Superoxide dismutase 1 mediates adaptation to the tumor microenvironment of glioma cells via mammalian target of rapamycin complex 1

Abstract

In glioblastoma (GB) cells oxidative stress is induced by both, conditions of the tumor microenvironment as well as by therapeutic interventions. Upregulation of superoxide dismutase 1 (SOD1), a key enzyme for oxidative defense and downstream target of mammalian target of rapamycin complex 1 (mTORC1) is a candidate mechanism to sustain survival and proliferation of tumor cells. SOD1 was inhibited by shRNA mediated gene suppression, CRISPR/Cas9 knockout and pharmacological inhibition in human (primary) GB cells. SOD1 activity was determined by SOD1/2 activity assay.
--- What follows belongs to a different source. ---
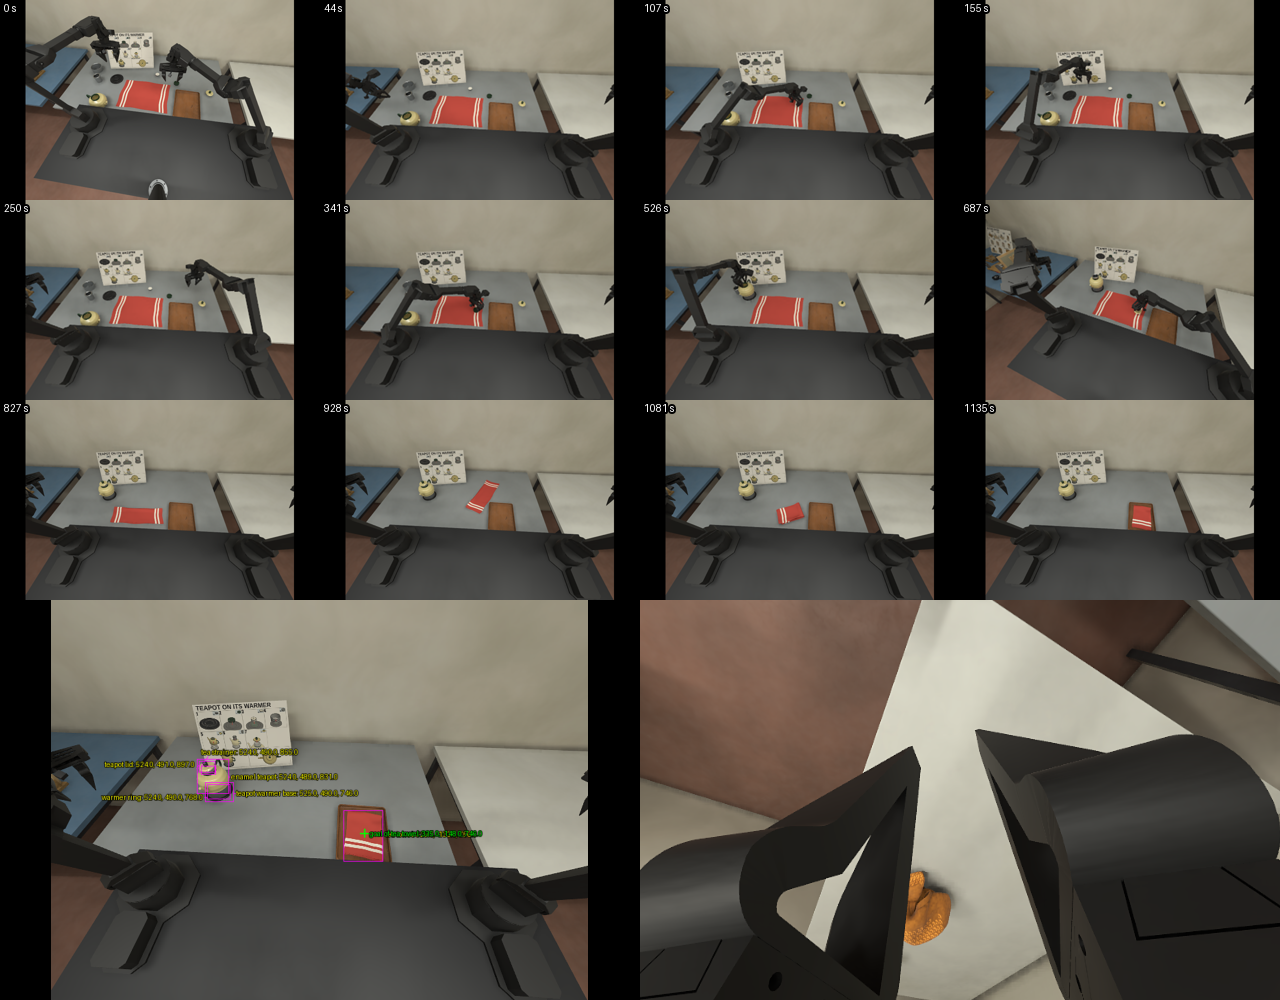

ROS levels, cell death and the NADPH/NADP-ratio were measured under normal and starvation conditions. To study the mTORC1-SOD1 axis, mTORC1 activated TSC2 knockdown cells (TSC2sh) were analyzed. Genetic and pharmacological inhibition of SOD1 correlated with decreased SOD1 activity, increased ROS and enhanced the sensitivity of glioma cells towards starvation- and hypoxia-induced cell death. This was accompanied by a decreased NADPH/NADP-ratio. Furthermore, combination therapy of SOD1 and mTORC1 inhibition partially rescued the protective effect of mTORC1 inhibitor monotherapy. SOD1 mediates adaptation of GB cells to stress conditions in the tumor microenvironment in a mTORC1-dependent manner. Moreover, SOD1 activation contributes to the cell death resistance conferred by mTORC1 inhibitors under hypoxic conditions.